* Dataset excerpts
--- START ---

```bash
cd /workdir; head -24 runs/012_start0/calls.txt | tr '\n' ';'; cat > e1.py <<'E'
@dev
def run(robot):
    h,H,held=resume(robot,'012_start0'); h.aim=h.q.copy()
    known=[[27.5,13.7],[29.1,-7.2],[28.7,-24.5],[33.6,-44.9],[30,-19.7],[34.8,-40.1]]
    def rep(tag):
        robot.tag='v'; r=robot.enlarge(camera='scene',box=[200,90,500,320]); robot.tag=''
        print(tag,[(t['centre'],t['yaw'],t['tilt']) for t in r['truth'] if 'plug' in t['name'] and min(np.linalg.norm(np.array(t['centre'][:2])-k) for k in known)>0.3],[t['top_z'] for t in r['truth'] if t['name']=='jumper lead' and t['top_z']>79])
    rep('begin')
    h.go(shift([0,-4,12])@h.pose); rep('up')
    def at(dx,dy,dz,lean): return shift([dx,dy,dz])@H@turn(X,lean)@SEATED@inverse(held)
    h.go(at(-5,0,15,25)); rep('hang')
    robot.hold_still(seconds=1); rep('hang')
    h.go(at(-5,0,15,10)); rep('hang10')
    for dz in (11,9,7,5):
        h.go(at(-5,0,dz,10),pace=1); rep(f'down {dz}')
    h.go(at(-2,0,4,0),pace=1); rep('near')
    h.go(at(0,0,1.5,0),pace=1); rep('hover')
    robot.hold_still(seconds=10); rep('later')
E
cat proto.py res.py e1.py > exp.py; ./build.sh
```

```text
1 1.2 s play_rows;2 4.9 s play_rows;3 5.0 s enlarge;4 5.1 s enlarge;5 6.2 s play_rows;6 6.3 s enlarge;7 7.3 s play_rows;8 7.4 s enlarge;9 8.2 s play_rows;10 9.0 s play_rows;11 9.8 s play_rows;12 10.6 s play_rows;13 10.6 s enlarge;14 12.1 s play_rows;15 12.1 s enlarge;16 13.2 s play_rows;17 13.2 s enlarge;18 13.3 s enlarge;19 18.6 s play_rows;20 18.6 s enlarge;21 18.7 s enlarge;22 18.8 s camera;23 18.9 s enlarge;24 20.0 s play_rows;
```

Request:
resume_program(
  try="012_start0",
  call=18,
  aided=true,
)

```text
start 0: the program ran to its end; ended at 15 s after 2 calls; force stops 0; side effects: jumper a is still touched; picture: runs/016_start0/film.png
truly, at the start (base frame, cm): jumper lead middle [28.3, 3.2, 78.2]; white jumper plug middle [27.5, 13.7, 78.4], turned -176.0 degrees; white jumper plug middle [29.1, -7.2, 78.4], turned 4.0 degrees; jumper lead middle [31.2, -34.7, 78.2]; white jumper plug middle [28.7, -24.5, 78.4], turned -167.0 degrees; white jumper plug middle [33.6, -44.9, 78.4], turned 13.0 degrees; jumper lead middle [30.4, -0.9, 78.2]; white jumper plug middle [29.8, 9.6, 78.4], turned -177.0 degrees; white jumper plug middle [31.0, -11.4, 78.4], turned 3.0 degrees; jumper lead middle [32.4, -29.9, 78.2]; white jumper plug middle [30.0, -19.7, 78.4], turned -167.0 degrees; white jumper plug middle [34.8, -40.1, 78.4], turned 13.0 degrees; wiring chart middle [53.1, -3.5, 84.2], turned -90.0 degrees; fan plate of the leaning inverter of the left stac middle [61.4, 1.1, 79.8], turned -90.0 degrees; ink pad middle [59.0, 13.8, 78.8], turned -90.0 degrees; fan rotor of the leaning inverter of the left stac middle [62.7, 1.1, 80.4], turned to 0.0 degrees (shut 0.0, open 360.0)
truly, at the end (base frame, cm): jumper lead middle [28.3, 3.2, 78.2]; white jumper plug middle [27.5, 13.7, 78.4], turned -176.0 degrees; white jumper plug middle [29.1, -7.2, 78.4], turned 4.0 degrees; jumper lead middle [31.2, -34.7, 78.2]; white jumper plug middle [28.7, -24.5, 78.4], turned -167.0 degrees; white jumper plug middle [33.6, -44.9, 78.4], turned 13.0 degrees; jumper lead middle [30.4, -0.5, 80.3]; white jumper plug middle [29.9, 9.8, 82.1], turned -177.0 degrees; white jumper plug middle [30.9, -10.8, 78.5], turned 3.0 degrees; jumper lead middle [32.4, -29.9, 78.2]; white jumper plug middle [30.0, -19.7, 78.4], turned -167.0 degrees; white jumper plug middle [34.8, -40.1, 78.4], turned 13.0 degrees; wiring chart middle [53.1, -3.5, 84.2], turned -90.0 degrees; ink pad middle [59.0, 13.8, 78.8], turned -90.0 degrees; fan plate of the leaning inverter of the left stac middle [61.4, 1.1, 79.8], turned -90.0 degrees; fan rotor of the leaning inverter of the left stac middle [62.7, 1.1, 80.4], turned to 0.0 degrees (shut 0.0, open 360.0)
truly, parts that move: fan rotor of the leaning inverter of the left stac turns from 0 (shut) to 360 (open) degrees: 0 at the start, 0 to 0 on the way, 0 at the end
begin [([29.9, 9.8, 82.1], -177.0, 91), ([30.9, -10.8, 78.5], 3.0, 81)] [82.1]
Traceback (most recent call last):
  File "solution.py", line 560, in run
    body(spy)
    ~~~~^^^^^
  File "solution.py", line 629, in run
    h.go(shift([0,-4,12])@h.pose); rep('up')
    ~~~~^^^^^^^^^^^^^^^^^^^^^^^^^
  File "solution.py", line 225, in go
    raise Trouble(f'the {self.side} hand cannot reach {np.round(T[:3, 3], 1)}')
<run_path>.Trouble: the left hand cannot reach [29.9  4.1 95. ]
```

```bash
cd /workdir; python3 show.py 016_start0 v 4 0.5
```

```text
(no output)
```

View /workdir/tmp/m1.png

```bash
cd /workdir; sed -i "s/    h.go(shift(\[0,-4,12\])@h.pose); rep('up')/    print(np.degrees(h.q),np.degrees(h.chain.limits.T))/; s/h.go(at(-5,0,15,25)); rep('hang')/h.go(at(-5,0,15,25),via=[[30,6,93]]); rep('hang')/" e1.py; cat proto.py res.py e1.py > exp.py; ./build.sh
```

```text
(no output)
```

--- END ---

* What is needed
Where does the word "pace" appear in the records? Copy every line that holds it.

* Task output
        h.go(at(-5,0,dz,10),pace=1); rep(f'down {dz}')
    h.go(at(-2,0,4,0),pace=1); rep('near')
    h.go(at(0,0,1.5,0),pace=1); rep('hover')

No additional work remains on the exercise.